Sparnotheriodontidae Temporal range: Late Paleocene-Late Eocene (Itaboraian-Divisaderan) ~53–37.2 Ma PreꞒ Ꞓ O S D C P T J K Pg N

Scientific classification
- Kingdom: Animalia
- Phylum: Chordata
- Class: Mammalia
- Infraclass: Placentalia
- Order: †Litopterna
- Family: †Sparnotheriodontidae Soria, 1980
- Genera: †Notiolofos; †Phoradiadus; †Sparnotheriodon; †Victorlemoinea;

= Sparnotheriodontidae =

Extinct family of litopterns

Sparnotheriodontidae is an enigmatic extinct family of litopterns known primarily from teeth. Sparnotheriodontids are one of two South American native ungulate clades known to have reached Antarctica, the other being astrapotheres.

==Description==

Sparnotheriodontids ranged in size from the mid-sized Phoradiadus to the large Sparnotheriodon. Sparnotheriodon and one species of Notiolofos, N. arquinotiensis, have been estimated to have had masses of roughly 400 kg. Another species of Notiolofos, N. regueroi, was smaller, with a body mass estimated to have been between 25 and 58 kg.

==Classification==

The phylogenetic position of Sparnotheriodontidae is uncertain. Most researchers consider them to belong to Litopterna. In contrast, Cifelli and Bergqvist have argued that sparnotheriodontids are condylarths. Their methodology, based on attempting to associate isolated teeth and isolated postcranial bones based on size and relative abundance, has been criticized. Phylogenetic analyses conducted by Chimento and Agnolin in 2020 and Kramarz et al. 2021 both included one sparnotheriodontid, Victorlemoinea, and found it to be a basal litoptern. Unlike most authors, who treat sparnotheriodontids as a family, in 1997 McKenna and Bell classified them as a subfamily of Macraucheniidae.

===Genera===

Sparnotheriodontidae contains the genera Victorlemoinea, Sparnotheriodon, Phoradiadus, and Notiolofos. Victorlemoinea and Sparnotheriodon may be synonymous. Soria regarded Heteroglyphis as a probable sparnotheriodontid, but McKenna and Bell and Bond et al. included it in Anisolambdinae, with the former considering it a synonym of Protheosodon.

==History of study==

The first described sparnotheriodontid, Victorlemoinea, was named by Florentino Ameghino in 1901. In 1980, Miguel Soria named Sparnotheriodon and established the family Sparnotheriodontidae for it. He initially classified the family as belonging to Notoungulata. Sparnotheriodontids were first identified in Antarctica in 1990.
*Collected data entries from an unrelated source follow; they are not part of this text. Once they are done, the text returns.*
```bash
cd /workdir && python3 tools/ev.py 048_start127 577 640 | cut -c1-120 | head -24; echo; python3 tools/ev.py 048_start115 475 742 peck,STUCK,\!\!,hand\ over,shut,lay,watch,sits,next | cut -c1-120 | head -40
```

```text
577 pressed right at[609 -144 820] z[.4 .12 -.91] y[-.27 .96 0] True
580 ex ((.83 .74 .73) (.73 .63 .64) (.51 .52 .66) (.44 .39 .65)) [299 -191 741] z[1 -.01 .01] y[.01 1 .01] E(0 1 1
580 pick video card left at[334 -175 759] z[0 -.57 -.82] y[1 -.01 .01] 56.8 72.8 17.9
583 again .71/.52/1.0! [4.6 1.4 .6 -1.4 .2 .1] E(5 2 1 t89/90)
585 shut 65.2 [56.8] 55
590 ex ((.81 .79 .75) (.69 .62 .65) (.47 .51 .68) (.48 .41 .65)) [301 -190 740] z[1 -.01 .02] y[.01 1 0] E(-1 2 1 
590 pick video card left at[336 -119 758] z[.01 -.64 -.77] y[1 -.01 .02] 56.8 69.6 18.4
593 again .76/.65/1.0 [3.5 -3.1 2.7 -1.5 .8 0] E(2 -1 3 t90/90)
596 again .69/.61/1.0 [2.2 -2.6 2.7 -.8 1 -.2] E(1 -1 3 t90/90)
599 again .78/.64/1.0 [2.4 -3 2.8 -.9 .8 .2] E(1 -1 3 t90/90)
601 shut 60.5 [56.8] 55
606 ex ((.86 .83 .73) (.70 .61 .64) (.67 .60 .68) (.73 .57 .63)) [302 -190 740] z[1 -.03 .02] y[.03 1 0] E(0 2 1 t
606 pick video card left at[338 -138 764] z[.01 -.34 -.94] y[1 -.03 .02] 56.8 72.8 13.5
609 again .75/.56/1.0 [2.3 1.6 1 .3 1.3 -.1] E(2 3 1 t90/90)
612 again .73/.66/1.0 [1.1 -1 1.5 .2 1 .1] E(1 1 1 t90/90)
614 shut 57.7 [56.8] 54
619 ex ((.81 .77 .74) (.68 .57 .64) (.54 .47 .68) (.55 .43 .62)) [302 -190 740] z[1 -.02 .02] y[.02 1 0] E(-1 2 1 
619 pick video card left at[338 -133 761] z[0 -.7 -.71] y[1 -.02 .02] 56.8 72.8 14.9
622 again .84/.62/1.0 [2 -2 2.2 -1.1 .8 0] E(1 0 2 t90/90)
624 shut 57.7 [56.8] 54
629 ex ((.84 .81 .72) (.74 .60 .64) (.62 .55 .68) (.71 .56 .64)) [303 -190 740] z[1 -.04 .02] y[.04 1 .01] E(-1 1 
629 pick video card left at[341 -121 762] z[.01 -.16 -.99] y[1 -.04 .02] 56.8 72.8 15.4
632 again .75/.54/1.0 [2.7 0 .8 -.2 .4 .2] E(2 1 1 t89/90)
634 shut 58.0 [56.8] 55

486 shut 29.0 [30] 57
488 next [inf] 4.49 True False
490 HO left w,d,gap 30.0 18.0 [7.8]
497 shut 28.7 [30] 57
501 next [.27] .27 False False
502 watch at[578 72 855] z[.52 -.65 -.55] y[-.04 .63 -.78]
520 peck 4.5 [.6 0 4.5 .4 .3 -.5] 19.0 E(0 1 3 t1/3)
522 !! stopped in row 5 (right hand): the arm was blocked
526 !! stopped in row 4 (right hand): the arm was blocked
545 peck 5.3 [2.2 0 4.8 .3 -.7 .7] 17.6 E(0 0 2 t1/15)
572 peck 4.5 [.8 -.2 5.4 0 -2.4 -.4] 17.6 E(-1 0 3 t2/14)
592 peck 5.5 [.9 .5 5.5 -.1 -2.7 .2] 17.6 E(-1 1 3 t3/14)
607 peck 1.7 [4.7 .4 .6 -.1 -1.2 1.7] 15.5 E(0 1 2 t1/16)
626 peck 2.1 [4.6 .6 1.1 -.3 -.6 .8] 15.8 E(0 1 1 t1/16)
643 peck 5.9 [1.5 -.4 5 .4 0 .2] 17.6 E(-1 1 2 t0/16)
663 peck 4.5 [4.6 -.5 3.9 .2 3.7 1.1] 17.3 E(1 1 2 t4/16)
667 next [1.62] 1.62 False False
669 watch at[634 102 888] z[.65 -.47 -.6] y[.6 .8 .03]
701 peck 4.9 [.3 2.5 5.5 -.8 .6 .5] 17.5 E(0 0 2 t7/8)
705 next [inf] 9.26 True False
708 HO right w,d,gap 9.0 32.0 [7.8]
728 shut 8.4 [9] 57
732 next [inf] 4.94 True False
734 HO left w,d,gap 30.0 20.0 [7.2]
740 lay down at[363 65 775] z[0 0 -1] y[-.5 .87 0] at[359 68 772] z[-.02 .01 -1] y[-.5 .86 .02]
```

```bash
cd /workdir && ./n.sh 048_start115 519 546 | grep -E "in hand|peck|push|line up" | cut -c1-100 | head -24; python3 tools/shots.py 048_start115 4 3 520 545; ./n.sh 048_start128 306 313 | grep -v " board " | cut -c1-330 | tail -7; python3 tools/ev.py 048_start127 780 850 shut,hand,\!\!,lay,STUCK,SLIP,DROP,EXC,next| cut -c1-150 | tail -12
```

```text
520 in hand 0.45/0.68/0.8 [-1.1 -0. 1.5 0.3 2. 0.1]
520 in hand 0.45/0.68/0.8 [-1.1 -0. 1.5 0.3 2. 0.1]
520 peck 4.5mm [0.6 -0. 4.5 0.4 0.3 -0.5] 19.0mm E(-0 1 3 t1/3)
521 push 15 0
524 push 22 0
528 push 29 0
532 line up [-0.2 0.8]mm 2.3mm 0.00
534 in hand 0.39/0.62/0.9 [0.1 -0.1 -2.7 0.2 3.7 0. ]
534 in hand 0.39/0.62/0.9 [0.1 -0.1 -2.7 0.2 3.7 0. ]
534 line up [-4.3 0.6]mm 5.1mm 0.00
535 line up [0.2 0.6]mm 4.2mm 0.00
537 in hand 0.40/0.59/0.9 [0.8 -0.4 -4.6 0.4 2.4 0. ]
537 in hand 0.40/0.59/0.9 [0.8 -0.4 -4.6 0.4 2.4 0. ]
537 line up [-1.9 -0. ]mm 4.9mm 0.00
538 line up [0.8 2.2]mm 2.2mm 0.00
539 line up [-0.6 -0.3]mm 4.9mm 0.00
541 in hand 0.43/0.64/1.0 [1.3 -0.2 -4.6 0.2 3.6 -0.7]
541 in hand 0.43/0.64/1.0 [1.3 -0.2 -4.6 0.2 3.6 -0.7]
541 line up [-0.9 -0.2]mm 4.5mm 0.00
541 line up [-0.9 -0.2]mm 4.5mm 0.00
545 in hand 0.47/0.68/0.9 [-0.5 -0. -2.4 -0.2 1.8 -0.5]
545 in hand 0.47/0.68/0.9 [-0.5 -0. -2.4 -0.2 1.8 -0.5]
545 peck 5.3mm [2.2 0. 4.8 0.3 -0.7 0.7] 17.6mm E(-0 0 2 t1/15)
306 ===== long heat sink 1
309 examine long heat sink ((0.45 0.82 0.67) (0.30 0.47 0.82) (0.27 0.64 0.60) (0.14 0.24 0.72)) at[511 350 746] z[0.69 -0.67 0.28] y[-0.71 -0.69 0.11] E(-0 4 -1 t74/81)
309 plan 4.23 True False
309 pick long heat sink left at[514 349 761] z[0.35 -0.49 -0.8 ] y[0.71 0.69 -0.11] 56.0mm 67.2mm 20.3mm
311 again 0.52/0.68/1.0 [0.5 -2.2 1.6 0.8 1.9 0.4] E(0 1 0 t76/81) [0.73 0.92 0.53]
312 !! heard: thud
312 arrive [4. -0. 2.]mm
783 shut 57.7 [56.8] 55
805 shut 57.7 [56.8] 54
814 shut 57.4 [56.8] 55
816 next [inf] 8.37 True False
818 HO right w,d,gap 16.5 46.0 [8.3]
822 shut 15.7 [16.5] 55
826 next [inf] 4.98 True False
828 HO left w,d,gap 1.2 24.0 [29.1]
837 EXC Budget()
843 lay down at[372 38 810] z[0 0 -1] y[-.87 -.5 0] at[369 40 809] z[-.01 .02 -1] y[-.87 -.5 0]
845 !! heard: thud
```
==Paleobiology, paleoecology, and paleobiogeography==

Sparnotheriodontids lived in South America and Antarctica. Sparnotheriodontids and astrapotheres are the only clades of terrestrial placental mammals confirmed to have lived in Antarctica. Sparnotheriodontids were browsing herbivores adapted to forest environments. Their rarity in the fossil record suggests they were specialists. Sparnotheriodontids may have been ecological equivalents to Meniscotherium, which is not closely related but had similar teeth. Victorolemoinea lived during the Riochican and Itaboraian South American land mammal ages, which date to the Ypresian age of the Eocene. Notiolofos ranged from the early Eocene to the Rupelian age of the Oligocene.